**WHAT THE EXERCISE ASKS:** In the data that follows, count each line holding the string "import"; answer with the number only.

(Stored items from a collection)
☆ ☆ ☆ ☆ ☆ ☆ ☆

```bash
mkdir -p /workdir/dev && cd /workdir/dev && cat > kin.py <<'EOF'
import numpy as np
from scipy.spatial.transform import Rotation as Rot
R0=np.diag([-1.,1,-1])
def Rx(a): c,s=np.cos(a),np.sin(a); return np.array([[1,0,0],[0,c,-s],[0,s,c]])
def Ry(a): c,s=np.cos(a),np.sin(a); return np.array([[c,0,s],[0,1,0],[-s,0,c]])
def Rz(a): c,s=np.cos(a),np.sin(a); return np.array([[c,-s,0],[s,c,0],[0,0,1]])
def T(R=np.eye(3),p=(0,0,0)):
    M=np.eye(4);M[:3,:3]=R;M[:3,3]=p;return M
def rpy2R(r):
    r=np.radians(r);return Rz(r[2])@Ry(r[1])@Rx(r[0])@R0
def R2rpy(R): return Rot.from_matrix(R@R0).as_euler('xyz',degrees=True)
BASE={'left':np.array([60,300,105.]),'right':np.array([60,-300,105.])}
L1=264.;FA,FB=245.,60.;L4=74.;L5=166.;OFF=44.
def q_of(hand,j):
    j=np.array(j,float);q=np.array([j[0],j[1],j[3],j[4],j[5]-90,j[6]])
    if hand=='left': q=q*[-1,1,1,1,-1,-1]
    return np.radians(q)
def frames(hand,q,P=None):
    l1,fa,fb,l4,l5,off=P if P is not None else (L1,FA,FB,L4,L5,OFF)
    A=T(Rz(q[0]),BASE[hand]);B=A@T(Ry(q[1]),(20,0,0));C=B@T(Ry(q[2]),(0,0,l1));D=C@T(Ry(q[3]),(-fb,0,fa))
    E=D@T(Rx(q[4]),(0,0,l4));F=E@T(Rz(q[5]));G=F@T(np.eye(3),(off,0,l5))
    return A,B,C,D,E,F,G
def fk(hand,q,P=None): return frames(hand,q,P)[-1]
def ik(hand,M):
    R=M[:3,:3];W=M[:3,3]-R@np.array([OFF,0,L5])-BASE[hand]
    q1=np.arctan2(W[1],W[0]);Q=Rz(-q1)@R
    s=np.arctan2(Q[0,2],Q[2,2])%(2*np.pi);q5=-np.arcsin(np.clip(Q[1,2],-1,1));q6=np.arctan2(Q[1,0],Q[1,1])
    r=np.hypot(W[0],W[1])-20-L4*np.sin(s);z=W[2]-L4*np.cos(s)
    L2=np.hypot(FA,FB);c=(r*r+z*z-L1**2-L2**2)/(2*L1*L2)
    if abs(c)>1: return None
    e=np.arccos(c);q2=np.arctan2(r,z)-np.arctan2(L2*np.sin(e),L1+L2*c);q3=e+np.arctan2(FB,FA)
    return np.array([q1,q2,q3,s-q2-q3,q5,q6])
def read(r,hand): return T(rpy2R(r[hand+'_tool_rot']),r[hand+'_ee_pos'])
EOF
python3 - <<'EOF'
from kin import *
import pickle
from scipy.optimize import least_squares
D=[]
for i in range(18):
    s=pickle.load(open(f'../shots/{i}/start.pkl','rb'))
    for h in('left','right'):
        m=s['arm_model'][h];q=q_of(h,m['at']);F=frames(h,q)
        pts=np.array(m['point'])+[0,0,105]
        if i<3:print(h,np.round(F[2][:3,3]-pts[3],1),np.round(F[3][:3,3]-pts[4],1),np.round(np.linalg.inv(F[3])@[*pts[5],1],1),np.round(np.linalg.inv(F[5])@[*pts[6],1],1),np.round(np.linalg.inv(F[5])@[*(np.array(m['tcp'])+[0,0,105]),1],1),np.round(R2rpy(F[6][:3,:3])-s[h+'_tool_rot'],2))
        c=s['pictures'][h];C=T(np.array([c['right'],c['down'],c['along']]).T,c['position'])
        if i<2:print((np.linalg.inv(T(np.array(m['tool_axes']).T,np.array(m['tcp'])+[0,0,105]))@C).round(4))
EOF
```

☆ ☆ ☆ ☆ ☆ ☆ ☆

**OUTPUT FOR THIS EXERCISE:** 5